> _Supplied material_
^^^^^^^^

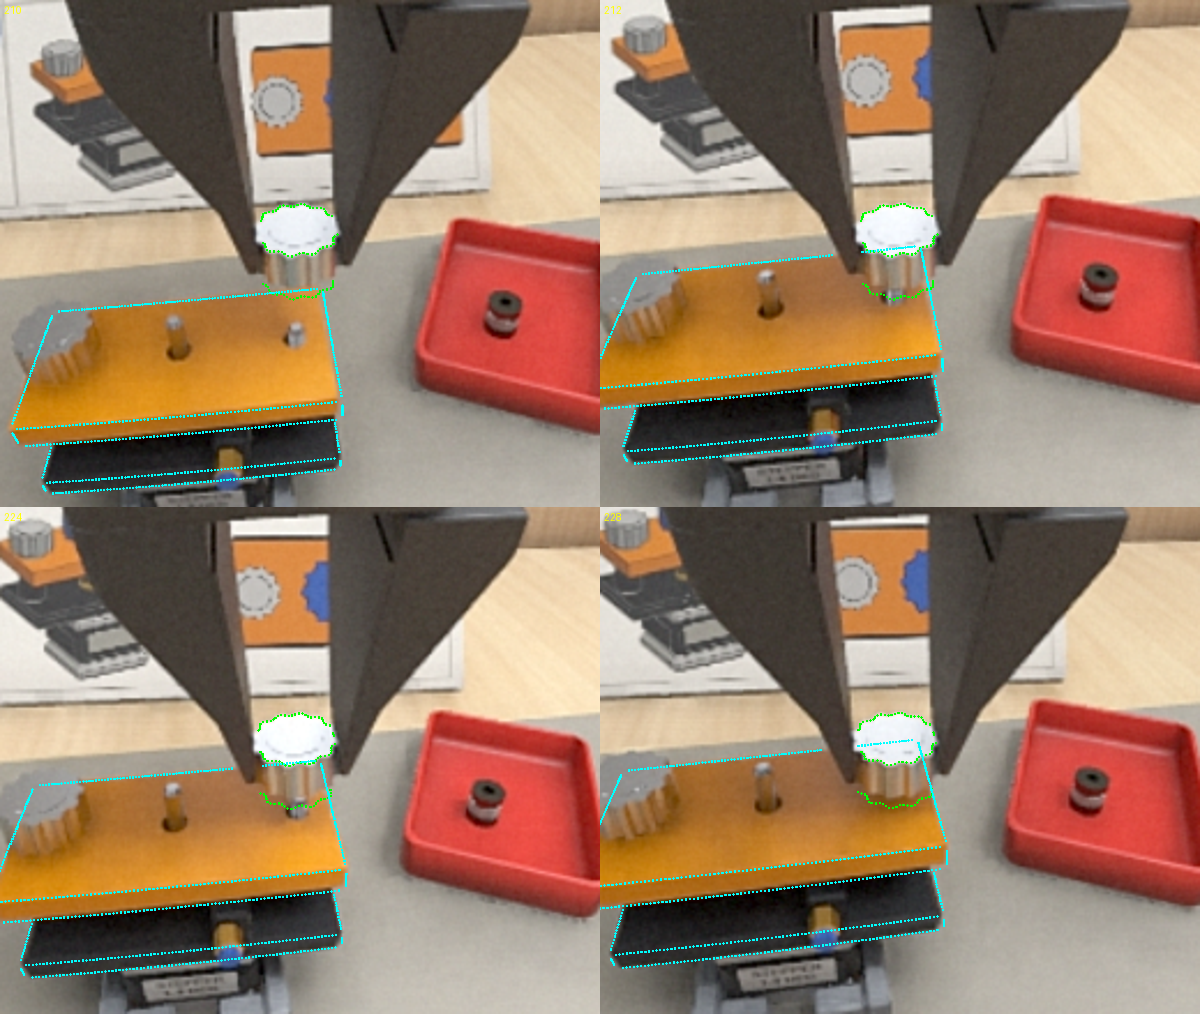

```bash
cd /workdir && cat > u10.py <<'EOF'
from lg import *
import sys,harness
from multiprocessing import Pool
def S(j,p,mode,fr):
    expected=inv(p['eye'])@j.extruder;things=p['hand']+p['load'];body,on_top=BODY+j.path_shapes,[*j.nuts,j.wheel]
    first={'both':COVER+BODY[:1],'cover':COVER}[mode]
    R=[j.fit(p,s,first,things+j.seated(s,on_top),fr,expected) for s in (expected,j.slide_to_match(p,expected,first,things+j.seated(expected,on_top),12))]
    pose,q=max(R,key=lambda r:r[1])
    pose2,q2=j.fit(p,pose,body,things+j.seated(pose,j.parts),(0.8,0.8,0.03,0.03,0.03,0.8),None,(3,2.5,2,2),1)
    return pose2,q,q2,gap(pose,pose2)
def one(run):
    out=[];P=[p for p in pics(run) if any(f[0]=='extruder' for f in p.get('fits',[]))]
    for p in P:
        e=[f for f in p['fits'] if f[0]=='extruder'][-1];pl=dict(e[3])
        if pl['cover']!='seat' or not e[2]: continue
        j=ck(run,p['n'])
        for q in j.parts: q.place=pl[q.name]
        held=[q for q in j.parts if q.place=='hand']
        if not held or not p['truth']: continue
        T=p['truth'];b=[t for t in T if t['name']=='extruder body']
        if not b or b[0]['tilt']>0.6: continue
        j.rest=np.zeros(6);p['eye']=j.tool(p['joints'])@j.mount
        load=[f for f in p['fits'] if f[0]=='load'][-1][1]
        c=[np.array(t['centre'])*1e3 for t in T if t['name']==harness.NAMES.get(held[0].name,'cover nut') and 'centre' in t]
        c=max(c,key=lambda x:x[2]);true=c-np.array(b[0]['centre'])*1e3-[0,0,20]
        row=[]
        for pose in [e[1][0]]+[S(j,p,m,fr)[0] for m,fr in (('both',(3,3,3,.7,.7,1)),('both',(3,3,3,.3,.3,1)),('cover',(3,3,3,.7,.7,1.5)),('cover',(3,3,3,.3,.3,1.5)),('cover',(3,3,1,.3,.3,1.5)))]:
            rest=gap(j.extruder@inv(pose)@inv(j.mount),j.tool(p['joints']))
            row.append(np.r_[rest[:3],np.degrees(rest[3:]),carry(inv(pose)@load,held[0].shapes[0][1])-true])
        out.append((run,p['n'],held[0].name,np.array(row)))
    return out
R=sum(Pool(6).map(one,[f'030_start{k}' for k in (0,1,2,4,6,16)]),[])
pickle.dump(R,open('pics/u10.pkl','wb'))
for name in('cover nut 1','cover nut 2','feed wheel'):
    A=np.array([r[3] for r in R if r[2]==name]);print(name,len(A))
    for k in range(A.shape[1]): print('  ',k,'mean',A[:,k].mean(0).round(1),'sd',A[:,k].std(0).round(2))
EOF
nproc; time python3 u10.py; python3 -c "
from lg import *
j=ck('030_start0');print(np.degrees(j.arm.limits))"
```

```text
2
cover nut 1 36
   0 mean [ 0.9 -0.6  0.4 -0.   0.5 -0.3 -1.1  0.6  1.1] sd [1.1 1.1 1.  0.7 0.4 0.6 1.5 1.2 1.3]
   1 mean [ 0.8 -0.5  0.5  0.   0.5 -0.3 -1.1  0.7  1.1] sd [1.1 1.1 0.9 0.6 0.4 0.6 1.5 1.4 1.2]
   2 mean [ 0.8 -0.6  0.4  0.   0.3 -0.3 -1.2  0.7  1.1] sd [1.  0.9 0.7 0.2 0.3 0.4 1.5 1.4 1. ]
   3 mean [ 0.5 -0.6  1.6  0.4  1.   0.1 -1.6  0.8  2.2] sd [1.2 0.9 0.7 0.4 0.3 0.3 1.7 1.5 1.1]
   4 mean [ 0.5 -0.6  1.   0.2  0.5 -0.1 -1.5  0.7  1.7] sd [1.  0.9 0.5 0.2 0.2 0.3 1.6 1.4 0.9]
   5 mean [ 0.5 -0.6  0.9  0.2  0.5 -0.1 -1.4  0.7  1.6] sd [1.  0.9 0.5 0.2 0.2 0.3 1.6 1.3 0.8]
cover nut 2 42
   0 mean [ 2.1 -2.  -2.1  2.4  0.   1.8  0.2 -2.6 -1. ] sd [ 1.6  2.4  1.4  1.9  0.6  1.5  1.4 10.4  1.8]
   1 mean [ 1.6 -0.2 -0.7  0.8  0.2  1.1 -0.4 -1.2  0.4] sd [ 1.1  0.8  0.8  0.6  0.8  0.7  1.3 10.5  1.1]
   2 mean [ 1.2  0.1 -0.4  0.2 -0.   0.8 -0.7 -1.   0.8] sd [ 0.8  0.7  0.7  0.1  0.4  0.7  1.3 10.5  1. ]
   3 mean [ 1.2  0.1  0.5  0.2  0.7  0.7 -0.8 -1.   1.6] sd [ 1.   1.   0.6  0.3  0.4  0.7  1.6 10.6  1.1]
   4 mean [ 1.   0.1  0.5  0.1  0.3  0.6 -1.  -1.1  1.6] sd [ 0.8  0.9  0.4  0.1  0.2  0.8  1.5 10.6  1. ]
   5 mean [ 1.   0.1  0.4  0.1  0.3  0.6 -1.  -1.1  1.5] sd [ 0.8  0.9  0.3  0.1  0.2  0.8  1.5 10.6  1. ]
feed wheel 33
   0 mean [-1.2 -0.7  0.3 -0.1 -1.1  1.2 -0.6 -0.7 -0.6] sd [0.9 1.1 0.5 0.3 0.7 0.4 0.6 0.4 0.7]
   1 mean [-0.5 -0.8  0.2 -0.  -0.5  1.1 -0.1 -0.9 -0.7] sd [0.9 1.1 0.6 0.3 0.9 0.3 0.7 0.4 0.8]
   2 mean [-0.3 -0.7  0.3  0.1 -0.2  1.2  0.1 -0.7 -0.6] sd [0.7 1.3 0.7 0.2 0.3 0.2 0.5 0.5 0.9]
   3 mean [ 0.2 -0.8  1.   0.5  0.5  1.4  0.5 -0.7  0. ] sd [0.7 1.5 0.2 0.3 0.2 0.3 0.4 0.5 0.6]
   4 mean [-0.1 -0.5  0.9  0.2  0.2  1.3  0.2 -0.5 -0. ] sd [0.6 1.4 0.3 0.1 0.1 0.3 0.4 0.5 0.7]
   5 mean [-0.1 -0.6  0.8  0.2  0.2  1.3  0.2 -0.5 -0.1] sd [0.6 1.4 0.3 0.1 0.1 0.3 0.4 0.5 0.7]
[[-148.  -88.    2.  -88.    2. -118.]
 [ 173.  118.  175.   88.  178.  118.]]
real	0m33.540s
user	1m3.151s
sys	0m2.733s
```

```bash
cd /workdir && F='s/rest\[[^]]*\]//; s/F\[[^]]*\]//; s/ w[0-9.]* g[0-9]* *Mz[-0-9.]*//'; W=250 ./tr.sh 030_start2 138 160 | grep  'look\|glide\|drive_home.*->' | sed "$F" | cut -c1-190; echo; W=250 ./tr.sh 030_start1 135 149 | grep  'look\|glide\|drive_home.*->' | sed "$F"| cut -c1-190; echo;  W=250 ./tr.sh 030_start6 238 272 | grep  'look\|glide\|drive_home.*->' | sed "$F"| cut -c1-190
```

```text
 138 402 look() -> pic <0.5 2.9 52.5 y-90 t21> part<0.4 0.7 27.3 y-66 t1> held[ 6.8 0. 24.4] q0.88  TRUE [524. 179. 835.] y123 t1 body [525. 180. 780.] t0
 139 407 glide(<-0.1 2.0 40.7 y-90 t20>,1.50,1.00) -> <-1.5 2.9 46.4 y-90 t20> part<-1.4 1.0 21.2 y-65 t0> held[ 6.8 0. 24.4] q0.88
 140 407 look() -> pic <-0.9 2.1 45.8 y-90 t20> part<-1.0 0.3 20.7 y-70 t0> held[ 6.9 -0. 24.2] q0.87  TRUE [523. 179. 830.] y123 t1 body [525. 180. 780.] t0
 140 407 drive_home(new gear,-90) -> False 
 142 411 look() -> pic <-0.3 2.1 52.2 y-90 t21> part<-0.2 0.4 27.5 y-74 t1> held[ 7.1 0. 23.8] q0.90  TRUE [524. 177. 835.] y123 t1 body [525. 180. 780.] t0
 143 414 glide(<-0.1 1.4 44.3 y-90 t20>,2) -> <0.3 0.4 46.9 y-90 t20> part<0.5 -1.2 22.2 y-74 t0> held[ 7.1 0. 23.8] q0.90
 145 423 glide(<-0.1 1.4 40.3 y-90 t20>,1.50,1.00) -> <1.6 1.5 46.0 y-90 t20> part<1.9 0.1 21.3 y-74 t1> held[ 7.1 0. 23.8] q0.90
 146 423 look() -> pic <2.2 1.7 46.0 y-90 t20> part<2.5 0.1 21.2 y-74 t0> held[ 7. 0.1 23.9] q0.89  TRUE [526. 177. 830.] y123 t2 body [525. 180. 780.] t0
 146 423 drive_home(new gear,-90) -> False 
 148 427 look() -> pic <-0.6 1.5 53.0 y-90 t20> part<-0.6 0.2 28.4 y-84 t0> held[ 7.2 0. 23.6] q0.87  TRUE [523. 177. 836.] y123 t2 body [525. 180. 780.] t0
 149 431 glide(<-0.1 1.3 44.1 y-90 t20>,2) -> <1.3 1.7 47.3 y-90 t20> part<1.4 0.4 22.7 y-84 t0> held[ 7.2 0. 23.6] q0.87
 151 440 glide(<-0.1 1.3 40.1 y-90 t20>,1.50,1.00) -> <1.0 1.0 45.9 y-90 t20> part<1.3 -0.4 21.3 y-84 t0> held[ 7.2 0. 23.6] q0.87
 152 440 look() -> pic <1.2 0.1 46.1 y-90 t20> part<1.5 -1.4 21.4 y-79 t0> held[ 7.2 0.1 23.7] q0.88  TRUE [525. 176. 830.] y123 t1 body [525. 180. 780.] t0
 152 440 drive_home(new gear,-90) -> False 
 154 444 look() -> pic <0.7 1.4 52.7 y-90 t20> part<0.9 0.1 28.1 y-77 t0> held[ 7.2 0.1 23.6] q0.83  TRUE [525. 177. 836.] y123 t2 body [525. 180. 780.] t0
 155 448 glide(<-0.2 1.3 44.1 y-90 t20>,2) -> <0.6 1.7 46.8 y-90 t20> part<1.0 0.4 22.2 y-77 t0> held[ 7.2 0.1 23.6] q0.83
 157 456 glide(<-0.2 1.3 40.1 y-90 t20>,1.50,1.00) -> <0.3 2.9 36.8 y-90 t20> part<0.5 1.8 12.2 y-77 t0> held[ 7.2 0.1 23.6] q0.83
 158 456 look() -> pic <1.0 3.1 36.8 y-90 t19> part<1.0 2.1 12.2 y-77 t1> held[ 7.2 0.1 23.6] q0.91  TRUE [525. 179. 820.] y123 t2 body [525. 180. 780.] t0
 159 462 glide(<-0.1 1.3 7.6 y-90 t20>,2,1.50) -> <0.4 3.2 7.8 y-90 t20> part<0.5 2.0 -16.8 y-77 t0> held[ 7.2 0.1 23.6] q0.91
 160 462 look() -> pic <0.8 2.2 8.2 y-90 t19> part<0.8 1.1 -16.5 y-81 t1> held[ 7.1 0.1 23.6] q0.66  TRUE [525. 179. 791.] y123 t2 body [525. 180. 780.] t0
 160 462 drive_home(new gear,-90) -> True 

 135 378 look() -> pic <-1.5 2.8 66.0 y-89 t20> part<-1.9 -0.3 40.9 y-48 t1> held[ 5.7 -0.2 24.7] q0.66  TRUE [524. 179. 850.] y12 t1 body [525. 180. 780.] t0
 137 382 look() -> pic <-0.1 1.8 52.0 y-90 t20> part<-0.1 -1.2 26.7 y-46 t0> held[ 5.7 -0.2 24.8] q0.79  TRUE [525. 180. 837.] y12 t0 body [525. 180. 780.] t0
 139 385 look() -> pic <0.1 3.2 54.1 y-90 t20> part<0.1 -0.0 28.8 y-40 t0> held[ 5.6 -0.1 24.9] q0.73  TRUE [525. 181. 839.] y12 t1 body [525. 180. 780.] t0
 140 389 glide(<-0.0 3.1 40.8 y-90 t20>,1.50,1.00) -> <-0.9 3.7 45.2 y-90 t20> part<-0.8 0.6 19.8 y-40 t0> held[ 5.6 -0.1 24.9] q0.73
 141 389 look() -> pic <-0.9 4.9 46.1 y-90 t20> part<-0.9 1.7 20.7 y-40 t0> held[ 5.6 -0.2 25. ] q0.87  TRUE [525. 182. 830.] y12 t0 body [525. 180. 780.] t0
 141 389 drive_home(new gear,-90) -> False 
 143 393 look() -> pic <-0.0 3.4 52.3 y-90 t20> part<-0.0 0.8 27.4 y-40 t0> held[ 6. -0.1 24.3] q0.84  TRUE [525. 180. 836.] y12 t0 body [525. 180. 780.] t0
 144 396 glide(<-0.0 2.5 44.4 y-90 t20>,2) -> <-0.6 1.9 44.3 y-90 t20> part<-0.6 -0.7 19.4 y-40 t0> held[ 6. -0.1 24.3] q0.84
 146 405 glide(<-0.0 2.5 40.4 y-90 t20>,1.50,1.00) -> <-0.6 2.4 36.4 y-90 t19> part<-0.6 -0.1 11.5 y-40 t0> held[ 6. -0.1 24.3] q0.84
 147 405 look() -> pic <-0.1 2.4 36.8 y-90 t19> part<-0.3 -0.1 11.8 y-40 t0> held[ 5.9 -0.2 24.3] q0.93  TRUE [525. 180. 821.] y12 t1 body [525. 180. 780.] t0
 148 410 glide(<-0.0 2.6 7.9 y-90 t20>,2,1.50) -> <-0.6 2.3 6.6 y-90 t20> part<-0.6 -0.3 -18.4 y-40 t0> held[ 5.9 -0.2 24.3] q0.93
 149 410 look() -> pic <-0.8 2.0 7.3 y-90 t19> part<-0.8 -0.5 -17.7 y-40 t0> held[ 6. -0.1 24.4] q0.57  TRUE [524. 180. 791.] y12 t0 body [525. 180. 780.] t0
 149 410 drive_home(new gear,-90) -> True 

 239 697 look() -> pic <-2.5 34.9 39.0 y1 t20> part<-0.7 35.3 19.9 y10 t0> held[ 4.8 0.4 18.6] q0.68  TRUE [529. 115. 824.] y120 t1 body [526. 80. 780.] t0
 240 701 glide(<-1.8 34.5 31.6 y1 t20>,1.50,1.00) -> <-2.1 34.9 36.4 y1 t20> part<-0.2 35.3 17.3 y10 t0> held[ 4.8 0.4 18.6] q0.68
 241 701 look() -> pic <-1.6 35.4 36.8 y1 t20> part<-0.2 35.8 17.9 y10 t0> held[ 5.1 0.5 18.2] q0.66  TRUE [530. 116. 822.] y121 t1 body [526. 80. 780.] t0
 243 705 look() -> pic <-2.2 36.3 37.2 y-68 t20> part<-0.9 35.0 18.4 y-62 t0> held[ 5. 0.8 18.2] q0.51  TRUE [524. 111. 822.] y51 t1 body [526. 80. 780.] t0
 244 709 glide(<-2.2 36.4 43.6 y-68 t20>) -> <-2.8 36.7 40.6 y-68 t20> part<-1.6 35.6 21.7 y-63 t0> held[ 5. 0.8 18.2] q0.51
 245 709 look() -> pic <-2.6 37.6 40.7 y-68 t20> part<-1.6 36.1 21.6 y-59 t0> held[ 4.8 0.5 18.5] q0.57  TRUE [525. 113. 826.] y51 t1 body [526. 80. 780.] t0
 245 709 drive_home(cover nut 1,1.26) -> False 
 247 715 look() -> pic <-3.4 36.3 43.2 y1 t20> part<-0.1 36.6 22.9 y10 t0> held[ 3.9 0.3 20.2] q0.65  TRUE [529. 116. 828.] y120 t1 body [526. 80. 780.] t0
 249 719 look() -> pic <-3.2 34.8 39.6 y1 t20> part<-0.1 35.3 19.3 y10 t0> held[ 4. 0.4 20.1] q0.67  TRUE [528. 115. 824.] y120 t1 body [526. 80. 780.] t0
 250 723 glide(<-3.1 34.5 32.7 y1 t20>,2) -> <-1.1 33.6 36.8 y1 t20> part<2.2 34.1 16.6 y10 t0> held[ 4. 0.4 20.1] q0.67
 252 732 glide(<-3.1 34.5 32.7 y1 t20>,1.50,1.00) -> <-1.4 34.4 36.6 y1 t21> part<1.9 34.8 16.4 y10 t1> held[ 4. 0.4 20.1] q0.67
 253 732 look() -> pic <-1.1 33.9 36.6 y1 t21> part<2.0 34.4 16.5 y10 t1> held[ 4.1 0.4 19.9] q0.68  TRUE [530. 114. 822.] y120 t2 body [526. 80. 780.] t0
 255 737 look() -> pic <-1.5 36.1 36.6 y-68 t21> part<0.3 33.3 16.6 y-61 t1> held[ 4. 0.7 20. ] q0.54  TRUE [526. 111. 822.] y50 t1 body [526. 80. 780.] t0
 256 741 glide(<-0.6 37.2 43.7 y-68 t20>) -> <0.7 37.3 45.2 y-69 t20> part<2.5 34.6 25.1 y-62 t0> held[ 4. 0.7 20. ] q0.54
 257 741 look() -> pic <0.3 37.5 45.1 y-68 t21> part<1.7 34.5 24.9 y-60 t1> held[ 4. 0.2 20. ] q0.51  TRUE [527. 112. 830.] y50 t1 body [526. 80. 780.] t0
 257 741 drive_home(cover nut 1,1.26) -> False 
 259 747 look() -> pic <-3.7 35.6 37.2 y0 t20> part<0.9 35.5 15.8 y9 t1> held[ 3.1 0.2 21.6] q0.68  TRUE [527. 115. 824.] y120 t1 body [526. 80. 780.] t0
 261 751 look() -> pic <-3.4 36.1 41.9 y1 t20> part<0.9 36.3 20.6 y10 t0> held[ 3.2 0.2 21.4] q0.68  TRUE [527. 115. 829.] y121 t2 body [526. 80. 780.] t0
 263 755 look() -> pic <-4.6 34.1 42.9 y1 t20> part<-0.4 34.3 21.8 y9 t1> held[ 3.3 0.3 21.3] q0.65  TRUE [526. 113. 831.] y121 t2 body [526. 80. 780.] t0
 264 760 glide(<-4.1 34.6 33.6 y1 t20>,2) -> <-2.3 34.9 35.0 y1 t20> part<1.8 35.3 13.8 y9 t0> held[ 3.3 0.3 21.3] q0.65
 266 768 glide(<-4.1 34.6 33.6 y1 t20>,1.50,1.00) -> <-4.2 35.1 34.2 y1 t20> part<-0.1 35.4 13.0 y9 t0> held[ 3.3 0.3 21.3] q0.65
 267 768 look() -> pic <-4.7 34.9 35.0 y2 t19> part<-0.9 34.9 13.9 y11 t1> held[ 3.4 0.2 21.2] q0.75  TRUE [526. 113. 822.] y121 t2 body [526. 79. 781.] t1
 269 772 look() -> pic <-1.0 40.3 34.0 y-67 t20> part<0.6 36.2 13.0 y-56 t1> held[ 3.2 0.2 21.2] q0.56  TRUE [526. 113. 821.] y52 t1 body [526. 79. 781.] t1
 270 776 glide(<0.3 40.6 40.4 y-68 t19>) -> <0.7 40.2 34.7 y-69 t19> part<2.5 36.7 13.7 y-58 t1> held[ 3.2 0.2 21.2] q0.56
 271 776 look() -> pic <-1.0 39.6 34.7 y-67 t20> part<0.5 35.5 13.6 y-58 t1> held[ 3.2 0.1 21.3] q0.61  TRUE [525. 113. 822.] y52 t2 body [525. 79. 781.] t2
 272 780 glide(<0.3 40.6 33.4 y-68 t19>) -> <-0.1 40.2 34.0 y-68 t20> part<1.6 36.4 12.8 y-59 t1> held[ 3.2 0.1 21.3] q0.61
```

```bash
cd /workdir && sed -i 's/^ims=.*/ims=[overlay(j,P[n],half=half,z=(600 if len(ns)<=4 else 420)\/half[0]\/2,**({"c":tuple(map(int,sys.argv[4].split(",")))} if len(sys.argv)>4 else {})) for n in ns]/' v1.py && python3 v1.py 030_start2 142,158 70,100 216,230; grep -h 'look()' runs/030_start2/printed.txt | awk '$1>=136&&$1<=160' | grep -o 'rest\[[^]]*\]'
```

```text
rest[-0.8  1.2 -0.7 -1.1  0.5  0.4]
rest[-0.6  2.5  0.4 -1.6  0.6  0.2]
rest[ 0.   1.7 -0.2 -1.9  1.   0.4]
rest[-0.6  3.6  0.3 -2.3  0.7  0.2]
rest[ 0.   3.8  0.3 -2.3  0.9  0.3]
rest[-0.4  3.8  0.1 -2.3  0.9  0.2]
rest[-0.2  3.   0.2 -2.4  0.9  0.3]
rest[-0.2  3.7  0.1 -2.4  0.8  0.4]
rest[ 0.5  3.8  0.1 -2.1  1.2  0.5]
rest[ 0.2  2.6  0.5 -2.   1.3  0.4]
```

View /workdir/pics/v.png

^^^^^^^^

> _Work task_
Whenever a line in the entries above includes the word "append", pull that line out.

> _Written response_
            row.append(np.r_[rest[:3],np.degrees(rest[3:]),carry(inv(pose)@load,held[0].shapes[0][1])-true])
        out.append((run,p['n'],held[0].name,np.array(row)))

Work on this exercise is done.